Des sources proches de l'enquête sur la disparition ont révélé lundi qu'aucun message automatique n'a été transmis par l'appareil depuis vendredi. Le Boeing 777-200 est équipé d'un système informatique qui transmet automatiquement les détails sur l'état de l'appareil à une équipe de maintenance.

Les autorités avaient déjà révélé que la tour de contrôle n'avait pas reçu d'appel de détresse de la part du pilote.

Les détenteurs de passeports volés identifiés

Le secrétaire général d'Interpol, Ronald Noble (deuxième à partir de la droite), a diffusé les photos des deux passagers ayant utilisé de faux passeports. Le secrétaire général d'Interpol, Ronald Noble (deuxième à partir de la droite), a diffusé les photos des deux passagers ayant utilisé de faux passeports.  Photo :  Robert Pratta / Reuters

Pour le directeur de l'agence américaine du renseignement (CIA), John Brennan, « aucune théorie n'est écartée pour le moment », pas même celle du terrorisme.

« Il y a beaucoup de spéculations en ce moment, des revendications qui n'ont pas du tout été confirmées ou corroborées », a-t-il déclaré devant le centre de réflexion Council on Foreign Relations, à Washington.

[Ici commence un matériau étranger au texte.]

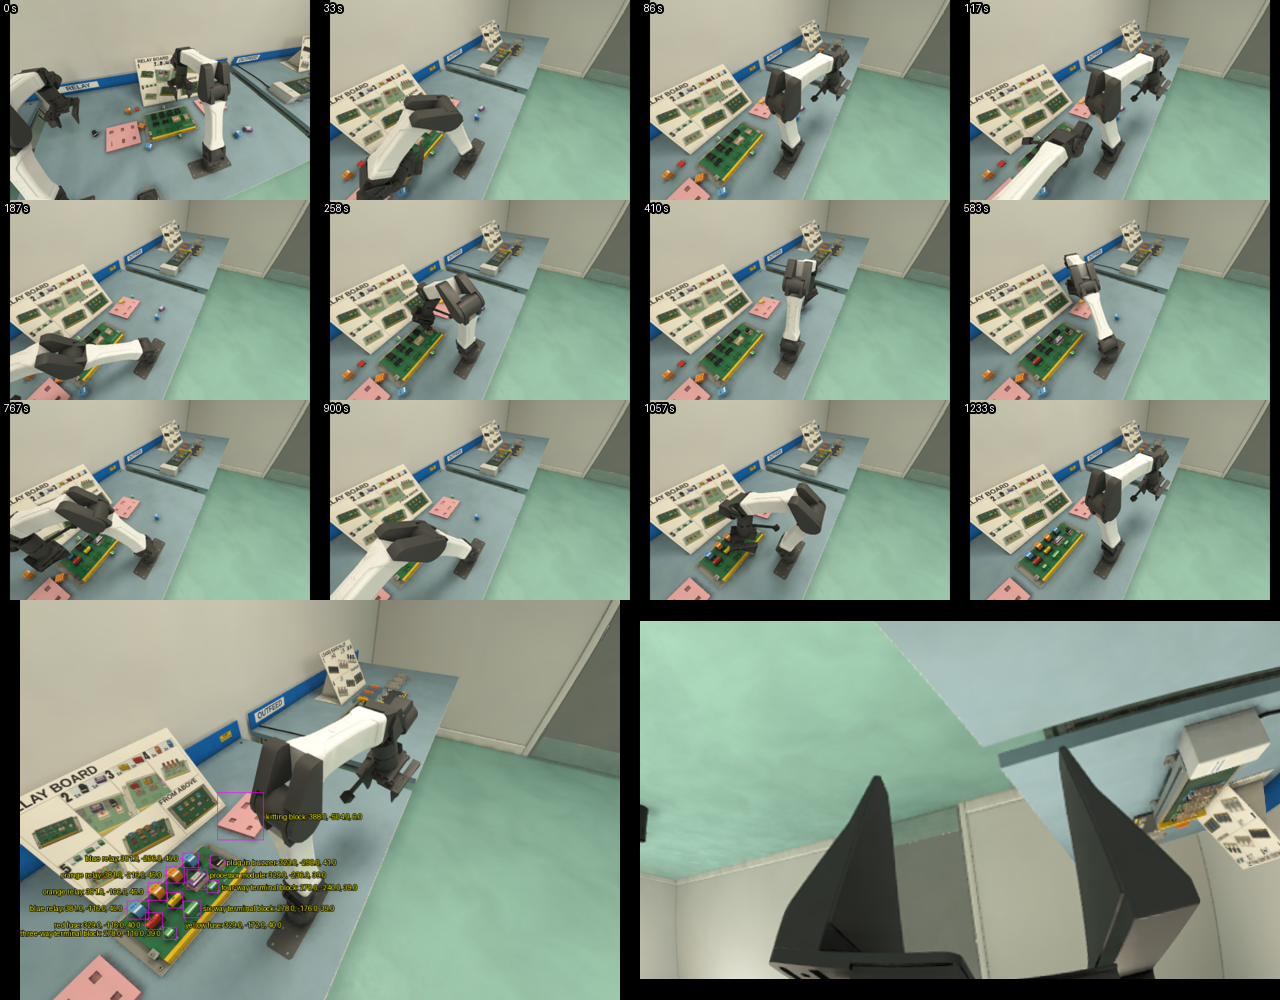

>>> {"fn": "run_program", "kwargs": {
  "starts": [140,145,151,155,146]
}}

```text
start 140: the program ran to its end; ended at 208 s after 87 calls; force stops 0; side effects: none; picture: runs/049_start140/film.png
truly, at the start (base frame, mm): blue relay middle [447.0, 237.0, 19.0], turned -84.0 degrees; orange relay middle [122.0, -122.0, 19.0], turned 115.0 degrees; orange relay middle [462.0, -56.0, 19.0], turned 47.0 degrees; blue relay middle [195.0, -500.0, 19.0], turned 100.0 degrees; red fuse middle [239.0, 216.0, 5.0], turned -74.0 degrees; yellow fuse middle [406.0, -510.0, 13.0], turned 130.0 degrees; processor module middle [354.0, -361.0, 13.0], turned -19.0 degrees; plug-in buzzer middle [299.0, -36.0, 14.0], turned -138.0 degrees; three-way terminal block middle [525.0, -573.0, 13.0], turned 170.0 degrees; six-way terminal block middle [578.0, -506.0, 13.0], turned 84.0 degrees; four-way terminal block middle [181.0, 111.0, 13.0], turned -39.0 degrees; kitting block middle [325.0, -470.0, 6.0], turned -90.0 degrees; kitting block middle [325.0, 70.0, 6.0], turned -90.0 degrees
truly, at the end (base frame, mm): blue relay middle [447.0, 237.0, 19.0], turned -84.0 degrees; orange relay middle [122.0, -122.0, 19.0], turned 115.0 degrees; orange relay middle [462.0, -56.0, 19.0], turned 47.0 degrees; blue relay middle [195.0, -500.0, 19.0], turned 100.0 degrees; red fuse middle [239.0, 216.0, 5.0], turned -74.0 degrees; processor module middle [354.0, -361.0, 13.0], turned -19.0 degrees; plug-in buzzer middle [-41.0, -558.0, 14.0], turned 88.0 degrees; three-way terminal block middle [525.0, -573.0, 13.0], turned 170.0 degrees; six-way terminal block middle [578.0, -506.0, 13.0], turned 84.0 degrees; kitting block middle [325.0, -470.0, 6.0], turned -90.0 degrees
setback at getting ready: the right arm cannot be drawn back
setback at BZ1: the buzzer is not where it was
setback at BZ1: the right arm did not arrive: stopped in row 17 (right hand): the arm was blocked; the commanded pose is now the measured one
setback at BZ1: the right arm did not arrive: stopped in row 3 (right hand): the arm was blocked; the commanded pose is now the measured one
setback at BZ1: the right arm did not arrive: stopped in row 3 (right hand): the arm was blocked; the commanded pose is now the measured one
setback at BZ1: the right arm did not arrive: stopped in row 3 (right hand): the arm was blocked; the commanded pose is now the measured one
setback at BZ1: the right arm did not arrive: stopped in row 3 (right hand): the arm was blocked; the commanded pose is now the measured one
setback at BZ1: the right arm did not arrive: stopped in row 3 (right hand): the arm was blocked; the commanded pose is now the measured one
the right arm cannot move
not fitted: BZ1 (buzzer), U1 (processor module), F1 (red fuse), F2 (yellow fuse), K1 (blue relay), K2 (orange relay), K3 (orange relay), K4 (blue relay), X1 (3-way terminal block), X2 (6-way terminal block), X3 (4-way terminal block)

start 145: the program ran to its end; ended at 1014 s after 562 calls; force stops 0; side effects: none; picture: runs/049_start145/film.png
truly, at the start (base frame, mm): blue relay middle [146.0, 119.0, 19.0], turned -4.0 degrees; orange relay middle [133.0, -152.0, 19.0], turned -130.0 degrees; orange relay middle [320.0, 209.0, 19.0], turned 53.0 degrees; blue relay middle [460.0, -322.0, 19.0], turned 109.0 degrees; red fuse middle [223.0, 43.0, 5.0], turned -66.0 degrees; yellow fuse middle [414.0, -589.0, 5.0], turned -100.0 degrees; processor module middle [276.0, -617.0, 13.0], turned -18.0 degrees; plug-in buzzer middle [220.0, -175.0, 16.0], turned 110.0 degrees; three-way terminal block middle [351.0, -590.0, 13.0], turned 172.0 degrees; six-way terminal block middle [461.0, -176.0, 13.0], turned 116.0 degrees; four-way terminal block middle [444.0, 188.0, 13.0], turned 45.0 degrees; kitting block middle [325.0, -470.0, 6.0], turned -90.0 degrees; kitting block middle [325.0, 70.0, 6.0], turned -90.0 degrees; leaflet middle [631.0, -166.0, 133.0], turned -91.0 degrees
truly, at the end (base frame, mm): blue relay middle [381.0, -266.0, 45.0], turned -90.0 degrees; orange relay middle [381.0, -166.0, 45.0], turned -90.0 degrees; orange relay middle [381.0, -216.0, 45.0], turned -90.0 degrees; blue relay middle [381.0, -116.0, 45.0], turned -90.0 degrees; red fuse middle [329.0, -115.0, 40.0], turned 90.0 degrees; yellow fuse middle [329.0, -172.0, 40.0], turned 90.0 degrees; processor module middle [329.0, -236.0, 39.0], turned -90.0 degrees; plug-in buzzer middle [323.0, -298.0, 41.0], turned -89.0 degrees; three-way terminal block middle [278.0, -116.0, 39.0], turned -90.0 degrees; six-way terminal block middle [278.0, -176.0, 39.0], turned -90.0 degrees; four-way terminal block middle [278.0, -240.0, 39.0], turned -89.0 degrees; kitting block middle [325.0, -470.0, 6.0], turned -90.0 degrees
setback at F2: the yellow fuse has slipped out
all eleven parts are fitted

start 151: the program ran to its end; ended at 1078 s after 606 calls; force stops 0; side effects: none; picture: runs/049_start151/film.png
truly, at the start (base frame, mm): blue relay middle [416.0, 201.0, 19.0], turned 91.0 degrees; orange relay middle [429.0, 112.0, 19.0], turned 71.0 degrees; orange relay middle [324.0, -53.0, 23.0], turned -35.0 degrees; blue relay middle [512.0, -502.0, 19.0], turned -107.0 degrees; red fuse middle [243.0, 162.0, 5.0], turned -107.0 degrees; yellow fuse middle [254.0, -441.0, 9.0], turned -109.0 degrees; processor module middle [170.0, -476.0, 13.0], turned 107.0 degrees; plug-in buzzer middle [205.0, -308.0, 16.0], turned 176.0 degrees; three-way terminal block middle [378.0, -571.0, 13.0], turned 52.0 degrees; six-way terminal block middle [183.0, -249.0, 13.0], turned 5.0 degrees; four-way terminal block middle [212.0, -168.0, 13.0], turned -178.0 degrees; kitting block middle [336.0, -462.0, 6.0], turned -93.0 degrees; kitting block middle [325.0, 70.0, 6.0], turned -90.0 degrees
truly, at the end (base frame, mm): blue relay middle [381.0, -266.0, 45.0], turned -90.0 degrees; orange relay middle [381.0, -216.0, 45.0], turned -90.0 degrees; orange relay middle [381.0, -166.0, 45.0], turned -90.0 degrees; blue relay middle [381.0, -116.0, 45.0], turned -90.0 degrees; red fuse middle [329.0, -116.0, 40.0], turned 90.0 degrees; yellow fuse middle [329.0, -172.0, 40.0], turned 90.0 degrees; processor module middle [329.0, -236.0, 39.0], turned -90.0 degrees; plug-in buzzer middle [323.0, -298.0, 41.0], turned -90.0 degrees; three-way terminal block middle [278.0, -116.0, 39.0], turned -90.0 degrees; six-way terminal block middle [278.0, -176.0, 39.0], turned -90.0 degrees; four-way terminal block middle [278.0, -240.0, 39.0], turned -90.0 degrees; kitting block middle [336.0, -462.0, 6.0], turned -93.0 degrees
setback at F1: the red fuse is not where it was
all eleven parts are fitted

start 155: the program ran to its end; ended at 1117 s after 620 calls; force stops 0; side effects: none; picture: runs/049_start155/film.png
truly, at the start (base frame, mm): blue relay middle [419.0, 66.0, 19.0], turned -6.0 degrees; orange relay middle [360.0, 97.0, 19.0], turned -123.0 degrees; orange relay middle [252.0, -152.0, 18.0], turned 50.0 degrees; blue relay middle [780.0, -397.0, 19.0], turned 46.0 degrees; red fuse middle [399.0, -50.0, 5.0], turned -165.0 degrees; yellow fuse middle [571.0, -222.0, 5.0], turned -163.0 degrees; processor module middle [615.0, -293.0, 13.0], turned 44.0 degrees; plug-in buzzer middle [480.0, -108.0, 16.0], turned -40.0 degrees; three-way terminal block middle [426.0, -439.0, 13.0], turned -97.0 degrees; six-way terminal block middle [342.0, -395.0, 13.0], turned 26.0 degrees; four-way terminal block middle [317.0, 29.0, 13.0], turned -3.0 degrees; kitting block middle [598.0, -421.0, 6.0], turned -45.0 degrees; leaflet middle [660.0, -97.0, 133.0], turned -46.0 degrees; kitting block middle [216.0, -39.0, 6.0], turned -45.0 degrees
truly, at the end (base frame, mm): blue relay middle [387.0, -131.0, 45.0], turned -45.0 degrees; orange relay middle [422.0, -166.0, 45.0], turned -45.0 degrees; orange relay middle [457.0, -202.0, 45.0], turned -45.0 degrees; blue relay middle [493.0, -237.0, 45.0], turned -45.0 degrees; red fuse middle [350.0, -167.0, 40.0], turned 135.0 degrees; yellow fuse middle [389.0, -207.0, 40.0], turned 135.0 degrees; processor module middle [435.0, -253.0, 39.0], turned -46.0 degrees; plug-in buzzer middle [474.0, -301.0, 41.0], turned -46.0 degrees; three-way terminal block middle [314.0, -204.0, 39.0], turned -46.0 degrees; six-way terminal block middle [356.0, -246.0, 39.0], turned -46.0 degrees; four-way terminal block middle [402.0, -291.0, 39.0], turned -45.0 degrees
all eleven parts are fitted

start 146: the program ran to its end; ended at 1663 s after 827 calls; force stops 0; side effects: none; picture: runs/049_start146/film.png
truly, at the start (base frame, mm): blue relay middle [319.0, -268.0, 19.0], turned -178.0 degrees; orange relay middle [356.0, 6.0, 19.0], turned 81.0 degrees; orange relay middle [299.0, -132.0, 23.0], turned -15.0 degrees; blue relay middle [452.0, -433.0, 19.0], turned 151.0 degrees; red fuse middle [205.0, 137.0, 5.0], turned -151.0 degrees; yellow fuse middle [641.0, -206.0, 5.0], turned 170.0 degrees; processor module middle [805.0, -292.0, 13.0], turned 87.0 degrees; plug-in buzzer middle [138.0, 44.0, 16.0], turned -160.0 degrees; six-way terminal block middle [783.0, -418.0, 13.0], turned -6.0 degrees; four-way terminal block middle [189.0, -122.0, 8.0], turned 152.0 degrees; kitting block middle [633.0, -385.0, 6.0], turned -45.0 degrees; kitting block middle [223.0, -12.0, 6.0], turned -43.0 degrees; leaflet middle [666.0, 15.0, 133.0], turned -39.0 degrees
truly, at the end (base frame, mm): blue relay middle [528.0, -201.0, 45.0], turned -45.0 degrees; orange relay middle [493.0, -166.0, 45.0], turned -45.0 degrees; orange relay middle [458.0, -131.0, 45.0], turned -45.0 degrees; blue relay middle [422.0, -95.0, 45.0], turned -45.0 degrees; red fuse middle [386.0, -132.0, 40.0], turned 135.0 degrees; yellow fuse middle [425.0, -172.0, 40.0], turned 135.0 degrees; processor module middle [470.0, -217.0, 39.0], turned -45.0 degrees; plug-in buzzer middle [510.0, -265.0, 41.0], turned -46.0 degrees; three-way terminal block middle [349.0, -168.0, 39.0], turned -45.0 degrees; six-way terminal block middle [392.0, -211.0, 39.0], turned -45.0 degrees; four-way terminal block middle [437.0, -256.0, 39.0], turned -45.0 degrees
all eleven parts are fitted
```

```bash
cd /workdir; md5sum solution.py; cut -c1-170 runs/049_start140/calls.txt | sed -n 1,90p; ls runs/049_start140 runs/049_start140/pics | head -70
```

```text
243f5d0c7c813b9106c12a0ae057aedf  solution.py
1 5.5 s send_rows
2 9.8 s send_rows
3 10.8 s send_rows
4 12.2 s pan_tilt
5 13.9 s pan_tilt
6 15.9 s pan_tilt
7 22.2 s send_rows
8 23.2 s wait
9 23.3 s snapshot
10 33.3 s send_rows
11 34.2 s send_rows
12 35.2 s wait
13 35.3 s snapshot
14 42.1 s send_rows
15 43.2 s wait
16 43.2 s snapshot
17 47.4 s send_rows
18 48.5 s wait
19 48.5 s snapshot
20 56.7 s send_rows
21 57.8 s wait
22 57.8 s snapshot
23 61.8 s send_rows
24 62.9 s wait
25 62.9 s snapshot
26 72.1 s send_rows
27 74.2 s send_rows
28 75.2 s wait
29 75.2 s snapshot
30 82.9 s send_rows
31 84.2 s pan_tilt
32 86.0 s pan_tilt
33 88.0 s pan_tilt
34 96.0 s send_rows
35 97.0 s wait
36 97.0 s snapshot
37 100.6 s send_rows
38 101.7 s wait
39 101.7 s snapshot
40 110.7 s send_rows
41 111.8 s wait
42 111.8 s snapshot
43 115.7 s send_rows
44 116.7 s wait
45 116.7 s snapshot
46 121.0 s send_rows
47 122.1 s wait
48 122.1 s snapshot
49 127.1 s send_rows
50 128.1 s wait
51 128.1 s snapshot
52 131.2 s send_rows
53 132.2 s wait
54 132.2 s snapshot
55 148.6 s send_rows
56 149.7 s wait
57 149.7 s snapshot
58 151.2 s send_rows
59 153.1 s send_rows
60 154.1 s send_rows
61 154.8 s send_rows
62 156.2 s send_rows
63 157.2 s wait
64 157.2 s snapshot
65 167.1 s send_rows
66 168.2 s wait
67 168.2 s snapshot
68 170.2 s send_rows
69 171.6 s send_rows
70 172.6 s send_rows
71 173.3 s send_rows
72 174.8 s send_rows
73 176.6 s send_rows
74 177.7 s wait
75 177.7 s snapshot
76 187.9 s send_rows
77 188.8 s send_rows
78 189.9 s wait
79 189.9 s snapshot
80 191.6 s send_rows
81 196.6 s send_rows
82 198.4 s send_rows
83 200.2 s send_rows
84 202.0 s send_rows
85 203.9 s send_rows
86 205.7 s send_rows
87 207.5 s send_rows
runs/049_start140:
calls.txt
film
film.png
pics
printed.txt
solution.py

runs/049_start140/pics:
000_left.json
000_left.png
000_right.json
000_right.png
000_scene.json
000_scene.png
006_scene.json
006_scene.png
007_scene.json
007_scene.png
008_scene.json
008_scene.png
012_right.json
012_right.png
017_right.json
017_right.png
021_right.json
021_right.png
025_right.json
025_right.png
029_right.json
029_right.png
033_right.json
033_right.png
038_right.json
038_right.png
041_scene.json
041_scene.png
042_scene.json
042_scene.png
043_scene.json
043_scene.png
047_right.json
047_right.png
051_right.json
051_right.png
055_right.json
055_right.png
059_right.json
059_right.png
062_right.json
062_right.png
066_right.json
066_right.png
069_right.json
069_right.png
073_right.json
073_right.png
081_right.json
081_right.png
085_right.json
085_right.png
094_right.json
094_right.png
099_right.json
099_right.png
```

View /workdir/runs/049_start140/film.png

De récentes découvertes sur les deux passagers ayant acheté leurs billets avec des passeports volés en Thaïlande font pourtant dire à Interpol que les risques qu'il s'agisse d'un attentat terroriste sont faibles.

L'agence policière internationale a diffusé des images de deux Iraniens montant à bord de l'appareil en même temps. Les deux individus ont été identifiés comme étant Seyed Mohammed Reza Delavar, 29 ans, et Pouria Nourmohammadi, qui serait âgé de 18 ou 19 ans.

Pouria Nourmohammadi voulait apparemment obtenir le statut de réfugié en Allemagne. C'est sa mère, qui l'attendait à l'aéroport de Francfort et qui était inquiète de ne pas avoir de ses nouvelles, qui a alerté les autorités.

« Nous croyons qu'il [Nourmohammadi] n'appartient probablement pas à une organisation terroriste », a déclaré le chef de la police malaisienne, Khalid Abou Bakar.

Pour le secrétaire général d'Interpol, Ronal K. Noble, il s'agit plus probablement « d'un trafic d'êtres humains », les deux jeunes hommes cherchant à émigrer en Europe.